Here's where most people mess up. They hand their work to ChatGPT and pretend it's done.

That's not using AI. That's outsourcing your thinking. And you'll lose your voice and the skills that built your business in the first place.

The better way: let AI help you articulate what you already know.

When you ask ChatGPT to review something, be specific:

  • "Review this. Provide suggestions. Do NOT rewrite."
  • "Rewrite this in my tone. Explain why you made those changes."
  • "Can you make this clearer without changing my voice?"

Then you go back and forth. You push back. You disagree. You learn. That's when AI becomes useful instead of just another procrastination tool.

7. Voice mode: the hack that changes everything

We speak 3–5x faster than we type. If you're not using voice mode, you're leaving so much speed on the table.
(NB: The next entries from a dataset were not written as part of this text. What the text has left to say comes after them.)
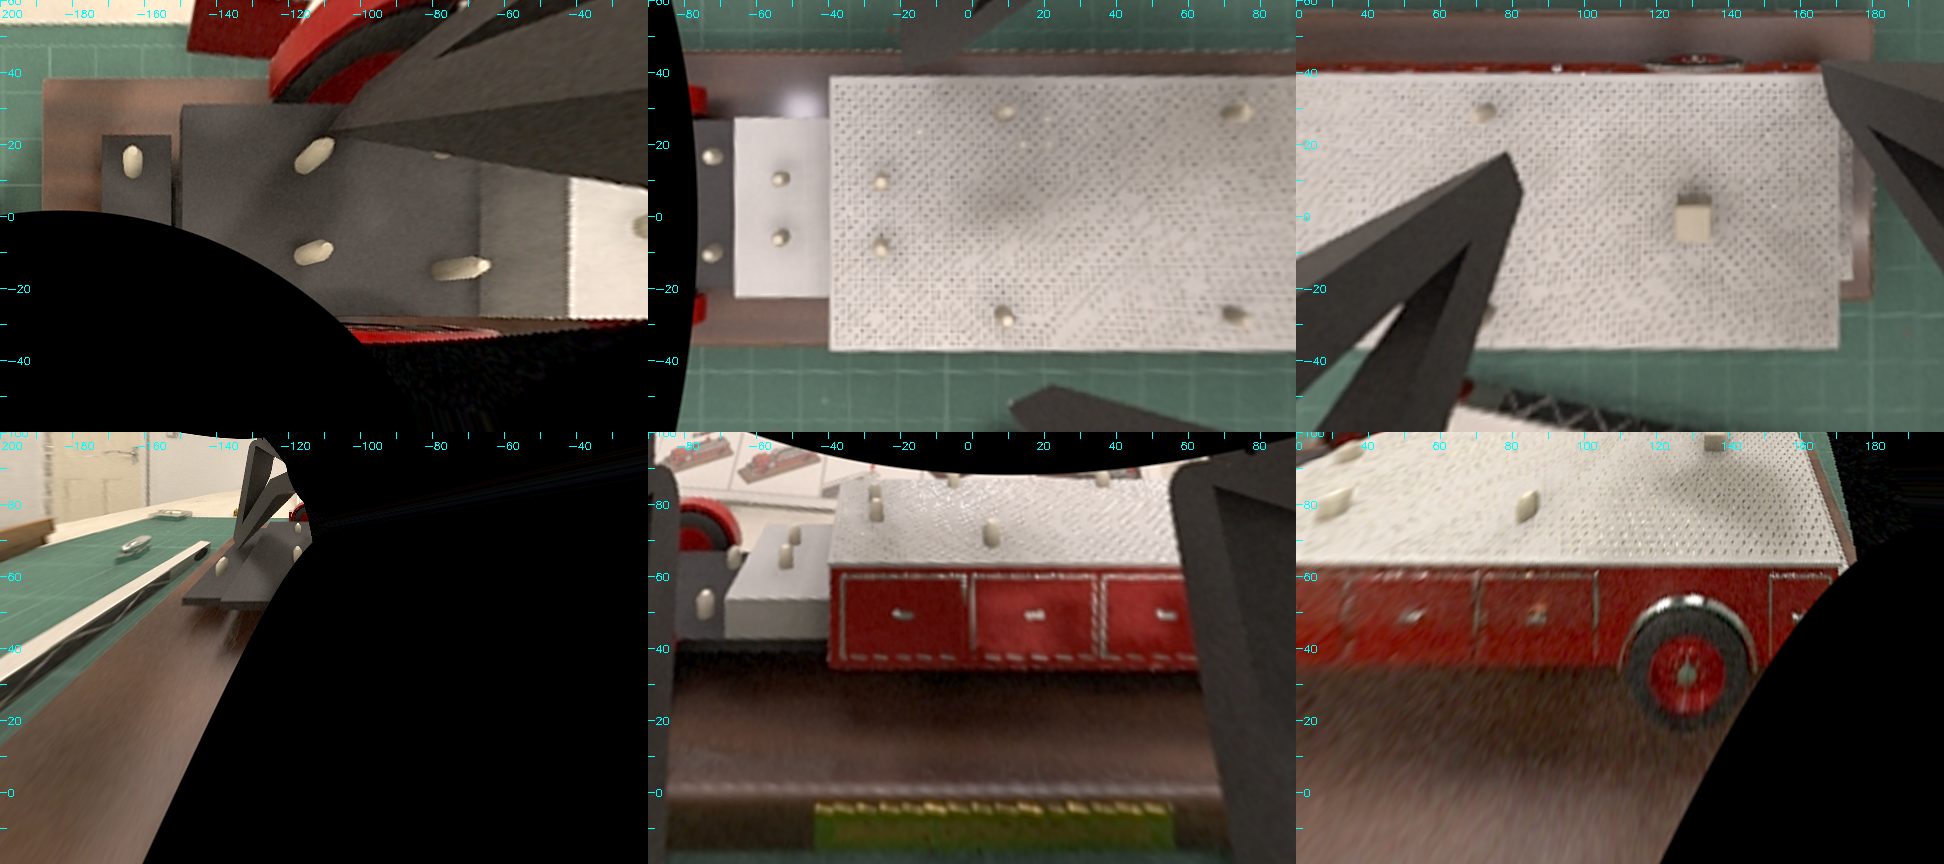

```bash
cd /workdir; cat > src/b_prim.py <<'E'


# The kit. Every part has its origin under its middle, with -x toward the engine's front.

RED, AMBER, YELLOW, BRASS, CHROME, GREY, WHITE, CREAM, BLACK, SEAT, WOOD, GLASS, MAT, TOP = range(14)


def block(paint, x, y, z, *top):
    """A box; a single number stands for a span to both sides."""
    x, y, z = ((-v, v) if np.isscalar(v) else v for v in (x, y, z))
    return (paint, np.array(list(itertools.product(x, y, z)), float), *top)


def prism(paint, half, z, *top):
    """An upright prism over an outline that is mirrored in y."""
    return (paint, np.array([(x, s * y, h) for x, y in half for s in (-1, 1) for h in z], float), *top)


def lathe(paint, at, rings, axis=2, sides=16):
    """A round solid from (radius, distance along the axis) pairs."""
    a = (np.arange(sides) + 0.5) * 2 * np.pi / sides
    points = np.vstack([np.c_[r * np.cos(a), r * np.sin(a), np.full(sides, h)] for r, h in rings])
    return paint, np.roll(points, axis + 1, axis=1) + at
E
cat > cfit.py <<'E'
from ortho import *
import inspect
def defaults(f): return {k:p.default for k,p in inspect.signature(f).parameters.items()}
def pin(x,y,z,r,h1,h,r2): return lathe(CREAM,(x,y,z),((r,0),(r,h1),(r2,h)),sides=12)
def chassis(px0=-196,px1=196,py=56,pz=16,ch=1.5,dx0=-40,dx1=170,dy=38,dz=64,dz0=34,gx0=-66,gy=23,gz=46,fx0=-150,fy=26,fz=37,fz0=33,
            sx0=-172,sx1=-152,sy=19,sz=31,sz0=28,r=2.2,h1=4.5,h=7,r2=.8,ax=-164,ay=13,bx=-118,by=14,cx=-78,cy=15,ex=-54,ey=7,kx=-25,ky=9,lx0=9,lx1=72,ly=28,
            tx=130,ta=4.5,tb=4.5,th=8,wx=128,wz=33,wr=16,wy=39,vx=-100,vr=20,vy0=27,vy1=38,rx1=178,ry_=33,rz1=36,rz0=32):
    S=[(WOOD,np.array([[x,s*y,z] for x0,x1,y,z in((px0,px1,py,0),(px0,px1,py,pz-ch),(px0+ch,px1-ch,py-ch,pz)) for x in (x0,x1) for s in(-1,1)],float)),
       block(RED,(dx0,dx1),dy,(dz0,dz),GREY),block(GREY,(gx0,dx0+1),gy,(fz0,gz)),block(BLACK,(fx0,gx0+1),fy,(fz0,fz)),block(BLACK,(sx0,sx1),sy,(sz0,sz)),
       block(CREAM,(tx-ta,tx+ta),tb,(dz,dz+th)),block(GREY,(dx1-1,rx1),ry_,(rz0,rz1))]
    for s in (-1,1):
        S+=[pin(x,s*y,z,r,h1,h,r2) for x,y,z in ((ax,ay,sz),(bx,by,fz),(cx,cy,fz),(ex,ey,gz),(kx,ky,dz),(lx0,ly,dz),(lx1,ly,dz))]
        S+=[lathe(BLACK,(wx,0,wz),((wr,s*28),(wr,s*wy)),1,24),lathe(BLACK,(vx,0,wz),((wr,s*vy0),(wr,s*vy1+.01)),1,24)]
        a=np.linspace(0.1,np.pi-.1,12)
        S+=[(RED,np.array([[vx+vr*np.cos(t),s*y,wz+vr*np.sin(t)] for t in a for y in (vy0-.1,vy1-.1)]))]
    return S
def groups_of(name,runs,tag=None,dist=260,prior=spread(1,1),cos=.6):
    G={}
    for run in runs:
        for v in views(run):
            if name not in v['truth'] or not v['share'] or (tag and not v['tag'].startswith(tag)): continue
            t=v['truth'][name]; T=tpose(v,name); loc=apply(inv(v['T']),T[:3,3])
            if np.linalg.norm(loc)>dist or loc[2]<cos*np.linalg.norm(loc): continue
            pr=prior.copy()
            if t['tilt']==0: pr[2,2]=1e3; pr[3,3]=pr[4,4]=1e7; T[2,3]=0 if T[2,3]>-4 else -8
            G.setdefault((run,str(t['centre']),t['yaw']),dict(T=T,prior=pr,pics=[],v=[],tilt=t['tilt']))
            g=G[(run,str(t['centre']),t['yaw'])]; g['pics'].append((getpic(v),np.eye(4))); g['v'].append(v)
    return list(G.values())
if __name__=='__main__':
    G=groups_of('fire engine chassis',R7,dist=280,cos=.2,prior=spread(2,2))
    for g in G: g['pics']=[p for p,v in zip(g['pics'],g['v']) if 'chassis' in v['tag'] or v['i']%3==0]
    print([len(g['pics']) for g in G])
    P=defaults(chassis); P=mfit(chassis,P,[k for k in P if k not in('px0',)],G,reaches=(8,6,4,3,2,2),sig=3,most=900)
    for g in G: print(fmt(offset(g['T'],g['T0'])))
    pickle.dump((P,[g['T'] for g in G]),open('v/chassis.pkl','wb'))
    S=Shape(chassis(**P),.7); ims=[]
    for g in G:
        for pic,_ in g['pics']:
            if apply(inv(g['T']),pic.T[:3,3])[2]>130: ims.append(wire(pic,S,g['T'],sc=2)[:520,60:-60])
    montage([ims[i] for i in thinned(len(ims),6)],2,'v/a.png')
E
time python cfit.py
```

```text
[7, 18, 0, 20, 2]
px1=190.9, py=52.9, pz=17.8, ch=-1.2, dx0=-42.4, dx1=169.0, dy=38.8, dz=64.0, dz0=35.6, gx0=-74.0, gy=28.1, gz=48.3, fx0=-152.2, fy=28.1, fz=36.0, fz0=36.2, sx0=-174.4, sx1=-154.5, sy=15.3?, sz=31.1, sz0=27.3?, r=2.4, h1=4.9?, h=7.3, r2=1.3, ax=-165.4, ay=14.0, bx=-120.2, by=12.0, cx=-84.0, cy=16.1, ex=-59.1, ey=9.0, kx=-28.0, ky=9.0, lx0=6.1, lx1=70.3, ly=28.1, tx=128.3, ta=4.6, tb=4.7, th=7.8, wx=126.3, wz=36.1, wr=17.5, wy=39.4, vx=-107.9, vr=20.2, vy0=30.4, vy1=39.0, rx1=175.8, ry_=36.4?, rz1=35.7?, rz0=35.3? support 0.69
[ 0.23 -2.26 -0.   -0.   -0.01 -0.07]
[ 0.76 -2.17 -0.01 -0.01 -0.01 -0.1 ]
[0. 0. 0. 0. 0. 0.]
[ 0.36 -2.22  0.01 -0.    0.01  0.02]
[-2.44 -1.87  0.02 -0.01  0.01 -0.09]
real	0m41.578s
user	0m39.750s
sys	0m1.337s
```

  • Open ChatGPT on your phone in voice mode (the sound wave icon)
  • Brain dump everything you need to do. Ask ChatGPT to prioritise and help you figure out where to start
  • Use a custom AI assistant on voice mode during your commute to extract content ideas
  • Problem-solve in real time (we once fixed our washing machine by showing ChatGPT the hose)
  • Create a "business mentor" custom AI assistant and chat with it when you're stuck on a decision

The key: you're not just chatting. You're sparring. And you're actually doing something with the ideas, not just consuming AI output forever.

Because yes — there's such a thing as consuming AI instead of creating with it. When you're stuck in loops of chatting and planning but never executing, you're just procrastinating.

ChatGPT will happily keep generating ideas for your coathanger business forever if you let it. Don't let it.

8. Automation: set it and forget it

You can set ChatGPT to run recurring tasks.

Connect your Gmail or Microsoft calendar and ask it to:

"Every Monday at 8am, send me a summary of everything I need to do this week based on my calendar."

Then it just... does it. Automatically.

You can also use this to find efficiency wins. Brain dump everything you did today (or a whole week) into voice mode. Ask ChatGPT: "What tasks are repeating? Which ones should I automate or delegate?"

It'll draw on your tech stack and suggest actual tools.